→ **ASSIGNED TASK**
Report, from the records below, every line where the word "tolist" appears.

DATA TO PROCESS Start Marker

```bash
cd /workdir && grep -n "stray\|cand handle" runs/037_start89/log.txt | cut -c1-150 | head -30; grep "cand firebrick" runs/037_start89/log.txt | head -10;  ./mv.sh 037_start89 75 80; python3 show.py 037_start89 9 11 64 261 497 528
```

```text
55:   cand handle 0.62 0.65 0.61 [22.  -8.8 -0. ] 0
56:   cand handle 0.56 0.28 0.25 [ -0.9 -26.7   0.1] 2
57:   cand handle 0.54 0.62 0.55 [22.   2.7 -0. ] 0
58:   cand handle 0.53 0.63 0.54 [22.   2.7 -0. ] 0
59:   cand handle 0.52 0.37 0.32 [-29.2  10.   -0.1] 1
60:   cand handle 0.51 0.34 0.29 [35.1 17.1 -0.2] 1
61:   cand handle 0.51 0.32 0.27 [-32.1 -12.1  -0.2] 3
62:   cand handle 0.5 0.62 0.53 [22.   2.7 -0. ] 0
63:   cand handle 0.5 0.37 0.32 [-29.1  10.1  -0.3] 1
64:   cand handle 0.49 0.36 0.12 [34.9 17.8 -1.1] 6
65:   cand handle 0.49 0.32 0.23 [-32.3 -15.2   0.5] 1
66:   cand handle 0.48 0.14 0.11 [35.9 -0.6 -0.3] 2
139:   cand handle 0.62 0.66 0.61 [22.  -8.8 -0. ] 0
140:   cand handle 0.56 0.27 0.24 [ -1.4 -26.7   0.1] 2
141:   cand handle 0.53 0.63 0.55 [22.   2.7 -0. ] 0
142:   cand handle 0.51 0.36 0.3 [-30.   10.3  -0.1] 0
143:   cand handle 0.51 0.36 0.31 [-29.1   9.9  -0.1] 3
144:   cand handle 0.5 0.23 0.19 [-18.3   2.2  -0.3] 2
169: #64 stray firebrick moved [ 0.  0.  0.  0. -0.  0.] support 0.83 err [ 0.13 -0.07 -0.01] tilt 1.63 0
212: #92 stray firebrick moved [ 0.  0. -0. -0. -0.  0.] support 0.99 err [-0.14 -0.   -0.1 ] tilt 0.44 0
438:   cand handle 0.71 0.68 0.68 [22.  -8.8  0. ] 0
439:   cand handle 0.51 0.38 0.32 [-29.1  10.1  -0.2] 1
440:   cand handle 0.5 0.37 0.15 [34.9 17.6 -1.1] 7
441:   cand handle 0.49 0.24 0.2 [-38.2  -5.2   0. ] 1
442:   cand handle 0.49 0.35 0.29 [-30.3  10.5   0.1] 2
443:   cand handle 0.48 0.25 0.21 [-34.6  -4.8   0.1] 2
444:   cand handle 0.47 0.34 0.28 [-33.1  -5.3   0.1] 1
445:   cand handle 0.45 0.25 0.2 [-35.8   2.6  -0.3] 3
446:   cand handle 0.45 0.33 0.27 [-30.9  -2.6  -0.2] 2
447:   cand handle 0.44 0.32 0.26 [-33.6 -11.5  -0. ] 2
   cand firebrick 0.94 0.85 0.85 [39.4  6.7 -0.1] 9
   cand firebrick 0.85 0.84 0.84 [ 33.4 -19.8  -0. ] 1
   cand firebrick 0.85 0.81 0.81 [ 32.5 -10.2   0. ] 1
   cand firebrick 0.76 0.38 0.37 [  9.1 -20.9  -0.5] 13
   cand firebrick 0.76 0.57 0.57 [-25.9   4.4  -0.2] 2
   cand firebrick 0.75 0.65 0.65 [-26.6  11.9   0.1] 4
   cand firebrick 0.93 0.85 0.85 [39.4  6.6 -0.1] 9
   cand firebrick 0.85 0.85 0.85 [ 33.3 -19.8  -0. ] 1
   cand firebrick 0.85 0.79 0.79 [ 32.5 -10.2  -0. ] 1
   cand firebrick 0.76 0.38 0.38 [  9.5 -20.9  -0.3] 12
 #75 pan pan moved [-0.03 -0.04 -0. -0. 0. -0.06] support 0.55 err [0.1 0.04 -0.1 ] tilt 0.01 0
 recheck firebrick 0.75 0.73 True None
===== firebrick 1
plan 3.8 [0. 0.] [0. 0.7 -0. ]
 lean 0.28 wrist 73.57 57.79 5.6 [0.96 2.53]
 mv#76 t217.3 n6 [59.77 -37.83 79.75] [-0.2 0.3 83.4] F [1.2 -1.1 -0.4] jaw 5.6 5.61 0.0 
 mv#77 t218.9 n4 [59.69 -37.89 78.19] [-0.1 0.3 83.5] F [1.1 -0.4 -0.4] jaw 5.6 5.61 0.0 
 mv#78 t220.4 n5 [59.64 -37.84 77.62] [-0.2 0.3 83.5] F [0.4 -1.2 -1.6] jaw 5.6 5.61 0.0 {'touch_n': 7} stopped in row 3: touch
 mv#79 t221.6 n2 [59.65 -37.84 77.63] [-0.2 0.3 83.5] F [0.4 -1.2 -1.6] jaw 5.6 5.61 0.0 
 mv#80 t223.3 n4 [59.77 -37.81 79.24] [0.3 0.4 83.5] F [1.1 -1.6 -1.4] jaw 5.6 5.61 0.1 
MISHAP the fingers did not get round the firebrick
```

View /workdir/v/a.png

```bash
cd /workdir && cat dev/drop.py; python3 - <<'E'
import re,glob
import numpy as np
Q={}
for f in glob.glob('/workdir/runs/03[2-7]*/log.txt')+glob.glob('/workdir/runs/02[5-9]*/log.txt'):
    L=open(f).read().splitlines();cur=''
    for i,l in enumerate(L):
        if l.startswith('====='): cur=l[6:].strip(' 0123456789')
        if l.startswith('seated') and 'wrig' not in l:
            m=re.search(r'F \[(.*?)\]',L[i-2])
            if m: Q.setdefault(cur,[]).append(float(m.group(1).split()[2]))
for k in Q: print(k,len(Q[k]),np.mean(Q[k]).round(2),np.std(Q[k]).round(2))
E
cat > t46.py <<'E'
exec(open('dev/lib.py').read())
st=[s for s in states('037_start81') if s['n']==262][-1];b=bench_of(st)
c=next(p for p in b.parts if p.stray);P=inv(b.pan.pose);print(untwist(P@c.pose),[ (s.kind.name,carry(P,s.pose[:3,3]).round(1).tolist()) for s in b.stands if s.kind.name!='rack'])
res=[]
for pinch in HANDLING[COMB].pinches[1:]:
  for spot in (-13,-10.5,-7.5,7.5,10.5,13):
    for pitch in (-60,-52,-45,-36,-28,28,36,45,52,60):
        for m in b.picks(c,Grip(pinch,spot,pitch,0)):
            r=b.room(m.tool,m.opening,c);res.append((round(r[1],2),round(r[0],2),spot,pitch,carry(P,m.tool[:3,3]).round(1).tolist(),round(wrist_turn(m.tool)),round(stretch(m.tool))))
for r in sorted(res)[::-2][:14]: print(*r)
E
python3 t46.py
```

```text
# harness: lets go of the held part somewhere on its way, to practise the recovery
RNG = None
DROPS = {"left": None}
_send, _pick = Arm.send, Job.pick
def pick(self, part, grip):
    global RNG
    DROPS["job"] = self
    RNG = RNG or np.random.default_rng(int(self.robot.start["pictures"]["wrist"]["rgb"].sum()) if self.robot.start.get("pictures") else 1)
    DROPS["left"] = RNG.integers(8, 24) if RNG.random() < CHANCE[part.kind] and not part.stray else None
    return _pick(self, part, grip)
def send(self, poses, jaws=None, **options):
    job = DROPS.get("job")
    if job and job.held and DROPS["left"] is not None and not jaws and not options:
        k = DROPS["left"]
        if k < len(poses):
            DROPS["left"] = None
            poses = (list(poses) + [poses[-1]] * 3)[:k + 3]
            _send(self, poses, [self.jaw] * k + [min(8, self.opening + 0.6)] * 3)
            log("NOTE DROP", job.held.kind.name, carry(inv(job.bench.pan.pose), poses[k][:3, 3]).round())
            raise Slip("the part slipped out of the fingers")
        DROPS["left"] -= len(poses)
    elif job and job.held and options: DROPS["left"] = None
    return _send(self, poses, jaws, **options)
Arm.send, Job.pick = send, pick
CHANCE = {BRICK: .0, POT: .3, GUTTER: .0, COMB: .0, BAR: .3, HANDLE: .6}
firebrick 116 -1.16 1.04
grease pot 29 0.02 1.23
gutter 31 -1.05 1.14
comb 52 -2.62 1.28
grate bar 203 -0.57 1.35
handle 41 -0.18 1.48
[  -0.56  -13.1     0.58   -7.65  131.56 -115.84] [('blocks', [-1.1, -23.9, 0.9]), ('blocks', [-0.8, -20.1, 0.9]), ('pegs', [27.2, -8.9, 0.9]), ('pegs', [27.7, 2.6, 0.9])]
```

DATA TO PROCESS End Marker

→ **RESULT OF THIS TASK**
c=next(p for p in b.parts if p.stray);P=inv(b.pan.pose);print(untwist(P@c.pose),[ (s.kind.name,carry(P,s.pose[:3,3]).round(1).tolist()) for s in b.stands if s.kind.name!='rack'])
            r=b.room(m.tool,m.opening,c);res.append((round(r[1],2),round(r[0],2),spot,pitch,carry(P,m.tool[:3,3]).round(1).tolist(),round(wrist_turn(m.tool)),round(stretch(m.tool))))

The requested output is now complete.